A maior e mais influente instituição tradicional do país, o Reino de Buganda, afirmou que se solidariza com o povo de Tooro após a morte de seu monarca, classificando-o como uma figura valiosa para Uganda.
Da mesma forma, o Reino de Rwenzururu também expressou suas condolências a “todos aqueles que lamentam esta grande perda”, de acordo com relatos da imprensa local.
Outros também prestaram suas homenagens ao falecido rei.
A Federação de Futebol do Uganda homenageou o rei Oyo como um “verdadeiro amigo do futebol” e anunciou um minuto de silêncio antes do início de todas as partidas até 4 de setembro, em memória de seu “legado, amor, paixão e contribuição” ao esporte.
A ministra do governo, Margaret Muhanga, descreveu o clima no reino como “sombrio… não se vê ninguém sorrindo”.
O rei estava “no auge da sua vida”, disse ela em um vídeo compartilhado nas redes sociais, “apesar de jovem, ele teve um impacto em seu reino”.

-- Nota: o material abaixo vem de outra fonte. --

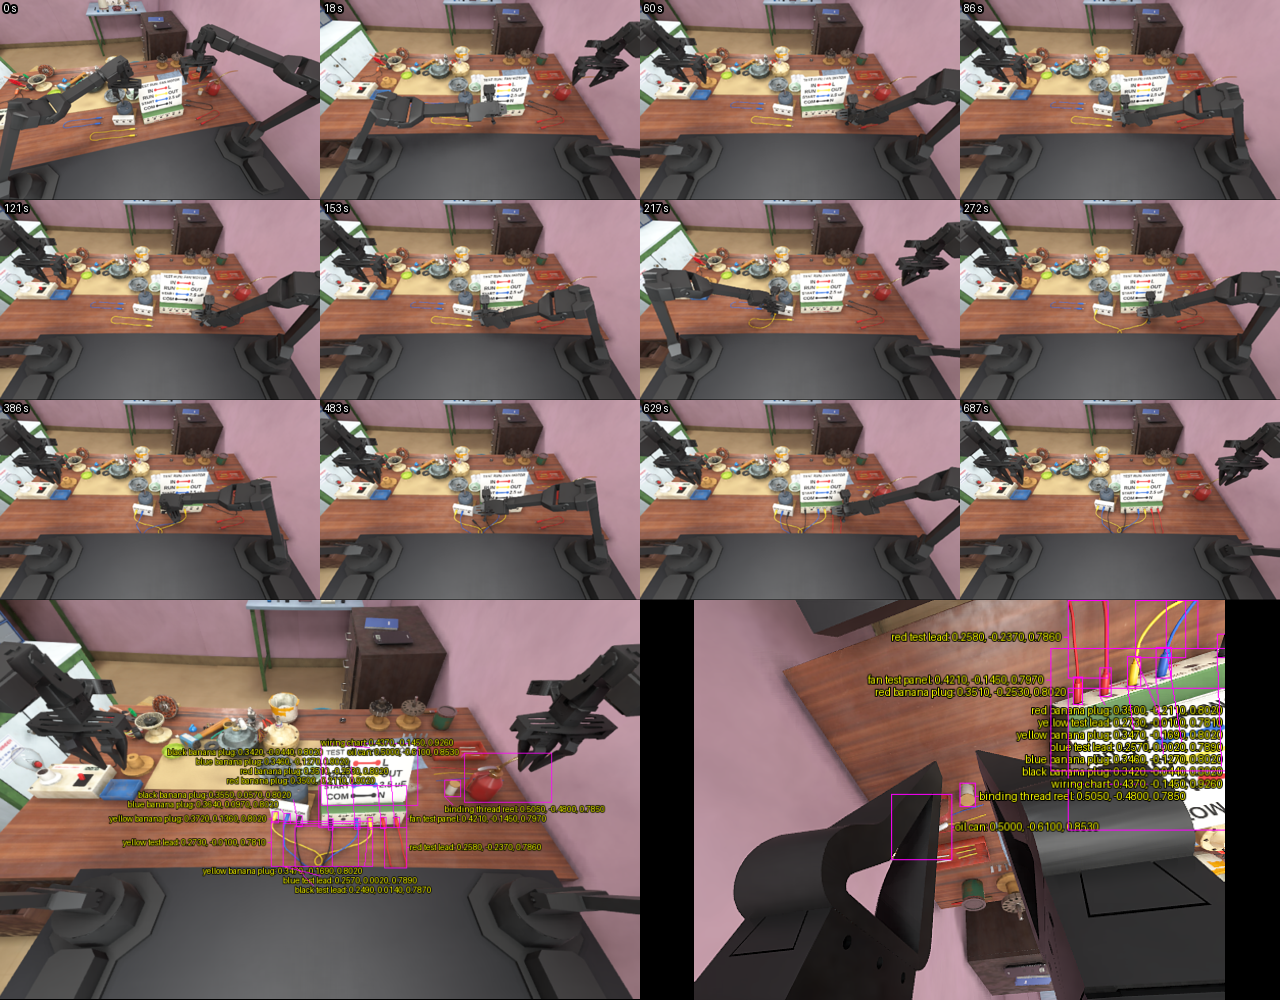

Muhanga disse que plantariam um milhão de árvores em sua homenagem durante o período de luto e quer pedir aos distritos vizinhos de Tooro que façam o mesmo.
A musicista ugandense Juliana Kanyomozi descreveu o dia como “um dia muito triste para Tooro”, em uma publicação no Instagram. “Partiu cedo demais. Que perda!!!!”
Enquanto isso, o astro pop que se tornou político, Bobi Wine, pediu que a alma do rei Oyo “descanse em paz eterna”.